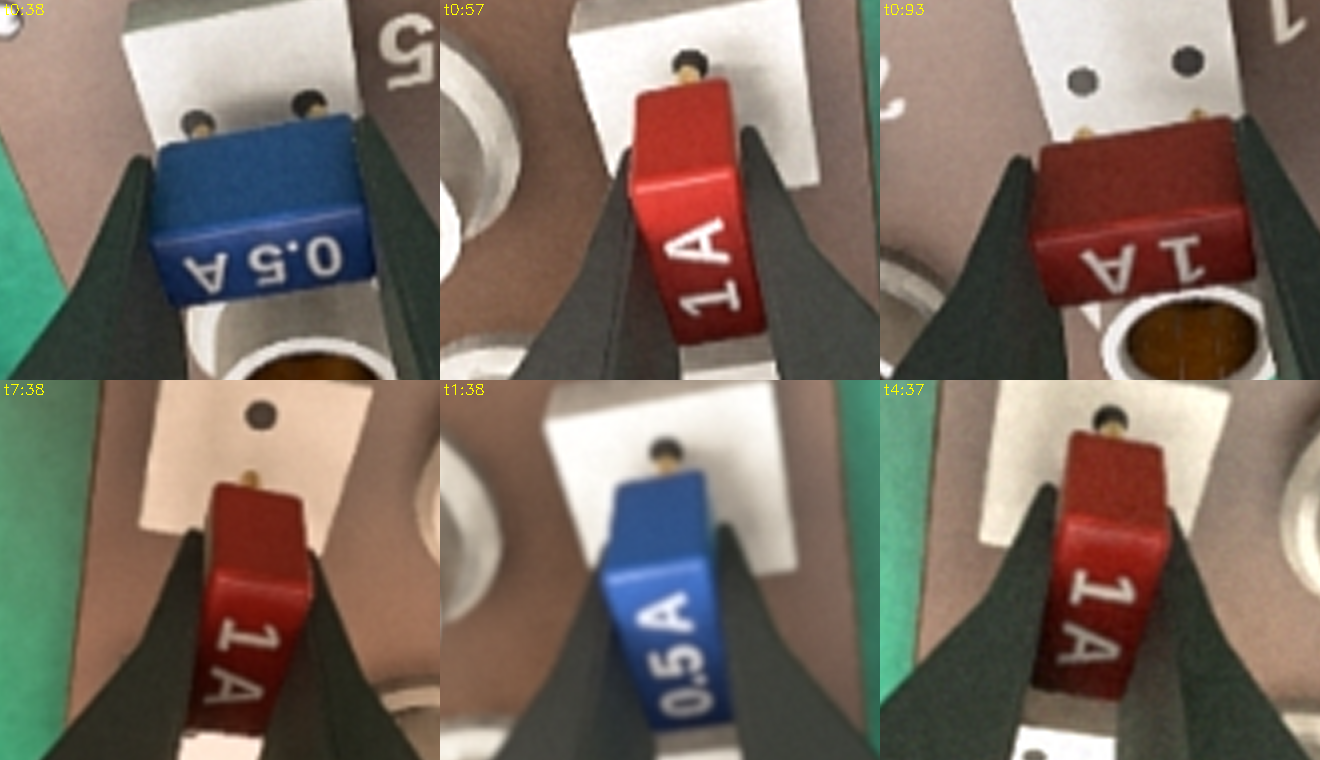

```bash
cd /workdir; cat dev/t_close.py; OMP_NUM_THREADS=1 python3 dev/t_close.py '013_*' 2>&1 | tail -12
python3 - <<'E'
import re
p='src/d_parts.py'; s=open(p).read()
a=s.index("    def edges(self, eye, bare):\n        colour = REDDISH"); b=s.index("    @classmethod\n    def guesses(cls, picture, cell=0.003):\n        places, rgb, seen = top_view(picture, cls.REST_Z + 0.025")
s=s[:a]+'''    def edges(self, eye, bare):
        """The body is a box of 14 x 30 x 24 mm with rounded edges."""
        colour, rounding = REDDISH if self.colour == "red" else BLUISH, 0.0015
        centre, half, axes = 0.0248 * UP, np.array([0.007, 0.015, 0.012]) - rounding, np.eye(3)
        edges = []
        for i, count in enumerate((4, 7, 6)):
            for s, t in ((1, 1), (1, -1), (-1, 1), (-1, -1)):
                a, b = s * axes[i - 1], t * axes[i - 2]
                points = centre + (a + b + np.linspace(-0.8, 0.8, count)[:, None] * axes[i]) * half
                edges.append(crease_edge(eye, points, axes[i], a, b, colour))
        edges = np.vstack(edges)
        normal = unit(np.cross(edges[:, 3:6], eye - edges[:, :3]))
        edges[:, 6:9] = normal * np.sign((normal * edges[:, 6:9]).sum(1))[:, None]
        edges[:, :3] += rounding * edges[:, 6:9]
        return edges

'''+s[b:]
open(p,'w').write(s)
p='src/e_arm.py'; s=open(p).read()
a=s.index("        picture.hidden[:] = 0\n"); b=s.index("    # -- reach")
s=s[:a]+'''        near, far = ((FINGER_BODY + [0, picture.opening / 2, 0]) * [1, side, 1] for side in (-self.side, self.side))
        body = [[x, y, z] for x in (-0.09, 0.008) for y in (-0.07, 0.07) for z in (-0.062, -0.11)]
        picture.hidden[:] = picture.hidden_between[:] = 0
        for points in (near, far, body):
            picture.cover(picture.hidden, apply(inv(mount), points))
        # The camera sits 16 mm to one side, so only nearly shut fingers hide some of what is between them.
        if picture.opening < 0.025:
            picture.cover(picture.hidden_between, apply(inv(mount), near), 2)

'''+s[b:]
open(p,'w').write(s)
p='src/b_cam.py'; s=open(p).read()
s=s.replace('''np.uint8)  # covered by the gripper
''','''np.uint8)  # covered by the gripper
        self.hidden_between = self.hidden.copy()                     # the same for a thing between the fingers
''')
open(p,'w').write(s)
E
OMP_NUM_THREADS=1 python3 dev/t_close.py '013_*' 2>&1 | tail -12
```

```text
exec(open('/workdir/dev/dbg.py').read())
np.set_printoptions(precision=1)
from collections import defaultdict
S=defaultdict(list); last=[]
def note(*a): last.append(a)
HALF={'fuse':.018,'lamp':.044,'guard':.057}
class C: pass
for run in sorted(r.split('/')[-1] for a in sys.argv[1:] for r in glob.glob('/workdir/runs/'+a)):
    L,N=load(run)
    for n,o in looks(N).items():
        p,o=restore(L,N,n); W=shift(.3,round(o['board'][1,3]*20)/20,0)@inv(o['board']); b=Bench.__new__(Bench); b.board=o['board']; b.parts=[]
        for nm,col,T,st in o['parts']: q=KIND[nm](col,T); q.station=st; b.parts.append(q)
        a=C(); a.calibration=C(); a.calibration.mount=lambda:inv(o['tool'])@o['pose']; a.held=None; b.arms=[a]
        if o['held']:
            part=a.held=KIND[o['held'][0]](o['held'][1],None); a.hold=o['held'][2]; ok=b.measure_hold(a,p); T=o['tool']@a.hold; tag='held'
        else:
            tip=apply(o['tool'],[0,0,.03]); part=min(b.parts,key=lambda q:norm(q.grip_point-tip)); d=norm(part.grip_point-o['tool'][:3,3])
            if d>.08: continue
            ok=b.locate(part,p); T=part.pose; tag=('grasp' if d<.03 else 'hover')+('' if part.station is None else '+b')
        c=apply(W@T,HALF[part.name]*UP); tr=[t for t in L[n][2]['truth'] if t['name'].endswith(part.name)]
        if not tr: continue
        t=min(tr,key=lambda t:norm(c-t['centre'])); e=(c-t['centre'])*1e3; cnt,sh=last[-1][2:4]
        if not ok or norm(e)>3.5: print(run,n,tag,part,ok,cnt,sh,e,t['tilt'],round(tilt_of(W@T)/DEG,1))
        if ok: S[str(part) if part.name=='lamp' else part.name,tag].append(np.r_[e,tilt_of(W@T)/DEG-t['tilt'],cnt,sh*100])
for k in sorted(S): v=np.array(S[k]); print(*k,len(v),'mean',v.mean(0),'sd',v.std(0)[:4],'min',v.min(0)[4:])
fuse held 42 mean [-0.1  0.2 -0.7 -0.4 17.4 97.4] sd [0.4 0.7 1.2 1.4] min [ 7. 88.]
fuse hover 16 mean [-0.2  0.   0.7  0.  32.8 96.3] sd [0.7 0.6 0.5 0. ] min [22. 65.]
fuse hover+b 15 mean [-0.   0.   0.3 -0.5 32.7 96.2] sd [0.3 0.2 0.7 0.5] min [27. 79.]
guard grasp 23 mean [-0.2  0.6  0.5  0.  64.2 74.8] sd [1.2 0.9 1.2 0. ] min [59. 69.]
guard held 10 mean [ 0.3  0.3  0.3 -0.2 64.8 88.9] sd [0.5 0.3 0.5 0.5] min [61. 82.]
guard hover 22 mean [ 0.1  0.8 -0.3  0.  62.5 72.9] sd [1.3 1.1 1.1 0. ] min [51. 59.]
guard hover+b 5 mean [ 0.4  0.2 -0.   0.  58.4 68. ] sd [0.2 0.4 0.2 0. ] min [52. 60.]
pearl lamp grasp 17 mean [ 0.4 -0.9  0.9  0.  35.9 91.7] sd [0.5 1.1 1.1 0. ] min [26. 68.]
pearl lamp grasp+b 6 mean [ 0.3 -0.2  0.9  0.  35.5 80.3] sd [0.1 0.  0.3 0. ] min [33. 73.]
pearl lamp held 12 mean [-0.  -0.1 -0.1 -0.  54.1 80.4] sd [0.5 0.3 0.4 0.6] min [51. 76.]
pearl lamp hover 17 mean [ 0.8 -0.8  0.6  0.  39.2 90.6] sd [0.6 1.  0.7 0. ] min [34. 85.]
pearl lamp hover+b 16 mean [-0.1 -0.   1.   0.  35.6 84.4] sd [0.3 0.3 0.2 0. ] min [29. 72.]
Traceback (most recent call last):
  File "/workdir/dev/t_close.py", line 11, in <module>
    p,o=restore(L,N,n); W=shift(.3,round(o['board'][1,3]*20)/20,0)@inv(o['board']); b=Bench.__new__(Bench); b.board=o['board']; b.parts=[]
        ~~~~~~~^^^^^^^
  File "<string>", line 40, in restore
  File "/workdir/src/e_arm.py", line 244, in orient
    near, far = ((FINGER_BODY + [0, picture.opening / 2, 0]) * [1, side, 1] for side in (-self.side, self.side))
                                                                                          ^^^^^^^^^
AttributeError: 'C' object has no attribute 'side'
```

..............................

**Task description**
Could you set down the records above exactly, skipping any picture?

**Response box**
```bash
cd /workdir; cat dev/t_close.py; OMP_NUM_THREADS=1 python3 dev/t_close.py '013_*' 2>&1 | tail -12
python3 - <<'E'
import re
p='src/d_parts.py'; s=open(p).read()
a=s.index("    def edges(self, eye, bare):\n        colour = REDDISH"); b=s.index("    @classmethod\n    def guesses(cls, picture, cell=0.003):\n        places, rgb, seen = top_view(picture, cls.REST_Z + 0.025")
s=s[:a]+'''    def edges(self, eye, bare):
        """The body is a box of 14 x 30 x 24 mm with rounded edges."""
        colour, rounding = REDDISH if self.colour == "red" else BLUISH, 0.0015
        centre, half, axes = 0.0248 * UP, np.array([0.007, 0.015, 0.012]) - rounding, np.eye(3)
        edges = []
        for i, count in enumerate((4, 7, 6)):
            for s, t in ((1, 1), (1, -1), (-1, 1), (-1, -1)):
                a, b = s * axes[i - 1], t * axes[i - 2]
                points = centre + (a + b + np.linspace(-0.8, 0.8, count)[:, None] * axes[i]) * half
                edges.append(crease_edge(eye, points, axes[i], a, b, colour))
        edges = np.vstack(edges)
        normal = unit(np.cross(edges[:, 3:6], eye - edges[:, :3]))
        edges[:, 6:9] = normal * np.sign((normal * edges[:, 6:9]).sum(1))[:, None]
        edges[:, :3] += rounding * edges[:, 6:9]
        return edges

'''+s[b:]
open(p,'w').write(s)
p='src/e_arm.py'; s=open(p).read()
a=s.index("        picture.hidden[:] = 0\n"); b=s.index("    # -- reach")
s=s[:a]+'''        near, far = ((FINGER_BODY + [0, picture.opening / 2, 0]) * [1, side, 1] for side in (-self.side, self.side))
        body = [[x, y, z] for x in (-0.09, 0.008) for y in (-0.07, 0.07) for z in (-0.062, -0.11)]
        picture.hidden[:] = picture.hidden_between[:] = 0
        for points in (near, far, body):
            picture.cover(picture.hidden, apply(inv(mount), points))
        # The camera sits 16 mm to one side, so only nearly shut fingers hide some of what is between them.
        if picture.opening < 0.025:
            picture.cover(picture.hidden_between, apply(inv(mount), near), 2)

'''+s[b:]
open(p,'w').write(s)
p='src/b_cam.py'; s=open(p).read()
s=s.replace('''np.uint8)  # covered by the gripper
''','''np.uint8)  # covered by the gripper
        self.hidden_between = self.hidden.copy()                     # the same for a thing between the fingers
''')
open(p,'w').write(s)
E
OMP_NUM_THREADS=1 python3 dev/t_close.py '013_*' 2>&1 | tail -12
```

```text
exec(open('/workdir/dev/dbg.py').read())
np.set_printoptions(precision=1)
from collections import defaultdict
S=defaultdict(list); last=[]
def note(*a): last.append(a)
HALF={'fuse':.018,'lamp':.044,'guard':.057}
class C: pass
for run in sorted(r.split('/')[-1] for a in sys.argv[1:] for r in glob.glob('/workdir/runs/'+a)):
    L,N=load(run)
    for n,o in looks(N).items():
        p,o=restore(L,N,n); W=shift(.3,round(o['board'][1,3]*20)/20,0)@inv(o['board']); b=Bench.__new__(Bench); b.board=o['board']; b.parts=[]
        for nm,col,T,st in o['parts']: q=KIND[nm](col,T); q.station=st; b.parts.append(q)
        a=C(); a.calibration=C(); a.calibration.mount=lambda:inv(o['tool'])@o['pose']; a.held=None; b.arms=[a]
        if o['held']:
            part=a.held=KIND[o['held'][0]](o['held'][1],None); a.hold=o['held'][2]; ok=b.measure_hold(a,p); T=o['tool']@a.hold; tag='held'
        else:
            tip=apply(o['tool'],[0,0,.03]); part=min(b.parts,key=lambda q:norm(q.grip_point-tip)); d=norm(part.grip_point-o['tool'][:3,3])
            if d>.08: continue
            ok=b.locate(part,p); T=part.pose; tag=('grasp' if d<.03 else 'hover')+('' if part.station is None else '+b')
        c=apply(W@T,HALF[part.name]*UP); tr=[t for t in L[n][2]['truth'] if t['name'].endswith(part.name)]
        if not tr: continue
        t=min(tr,key=lambda t:norm(c-t['centre'])); e=(c-t['centre'])*1e3; cnt,sh=last[-1][2:4]
        if not ok or norm(e)>3.5: print(run,n,tag,part,ok,cnt,sh,e,t['tilt'],round(tilt_of(W@T)/DEG,1))
        if ok: S[str(part) if part.name=='lamp' else part.name,tag].append(np.r_[e,tilt_of(W@T)/DEG-t['tilt'],cnt,sh*100])
for k in sorted(S): v=np.array(S[k]); print(*k,len(v),'mean',v.mean(0),'sd',v.std(0)[:4],'min',v.min(0)[4:])
fuse held 42 mean [-0.1  0.2 -0.7 -0.4 17.4 97.4] sd [0.4 0.7 1.2 1.4] min [ 7. 88.]
fuse hover 16 mean [-0.2  0.   0.7  0.  32.8 96.3] sd [0.7 0.6 0.5 0. ] min [22. 65.]
fuse hover+b 15 mean [-0.   0.   0.3 -0.5 32.7 96.2] sd [0.3 0.2 0.7 0.5] min [27. 79.]
guard grasp 23 mean [-0.2  0.6  0.5  0.  64.2 74.8] sd [1.2 0.9 1.2 0. ] min [59. 69.]
guard held 10 mean [ 0.3  0.3  0.3 -0.2 64.8 88.9] sd [0.5 0.3 0.5 0.5] min [61. 82.]
guard hover 22 mean [ 0.1  0.8 -0.3  0.  62.5 72.9] sd [1.3 1.1 1.1 0. ] min [51. 59.]
guard hover+b 5 mean [ 0.4  0.2 -0.   0.  58.4 68. ] sd [0.2 0.4 0.2 0. ] min [52. 60.]
pearl lamp grasp 17 mean [ 0.4 -0.9  0.9  0.  35.9 91.7] sd [0.5 1.1 1.1 0. ] min [26. 68.]
pearl lamp grasp+b 6 mean [ 0.3 -0.2  0.9  0.  35.5 80.3] sd [0.1 0.  0.3 0. ] min [33. 73.]
pearl lamp held 12 mean [-0.  -0.1 -0.1 -0.  54.1 80.4] sd [0.5 0.3 0.4 0.6] min [51. 76.]
pearl lamp hover 17 mean [ 0.8 -0.8  0.6  0.  39.2 90.6] sd [0.6 1.  0.7 0. ] min [34. 85.]
pearl lamp hover+b 16 mean [-0.1 -0.   1.   0.  35.6 84.4] sd [0.3 0.3 0.2 0. ] min [29. 72.]
Traceback (most recent call last):
  File "/workdir/dev/t_close.py", line 11, in <module>
    p,o=restore(L,N,n); W=shift(.3,round(o['board'][1,3]*20)/20,0)@inv(o['board']); b=Bench.__new__(Bench); b.board=o['board']; b.parts=[]
        ~~~~~~~^^^^^^^
  File "<string>", line 40, in restore
  File "/workdir/src/e_arm.py", line 244, in orient
    near, far = ((FINGER_BODY + [0, picture.opening / 2, 0]) * [1, side, 1] for side in (-self.side, self.side))
                                                                                          ^^^^^^^^^
AttributeError: 'C' object has no attribute 'side'
```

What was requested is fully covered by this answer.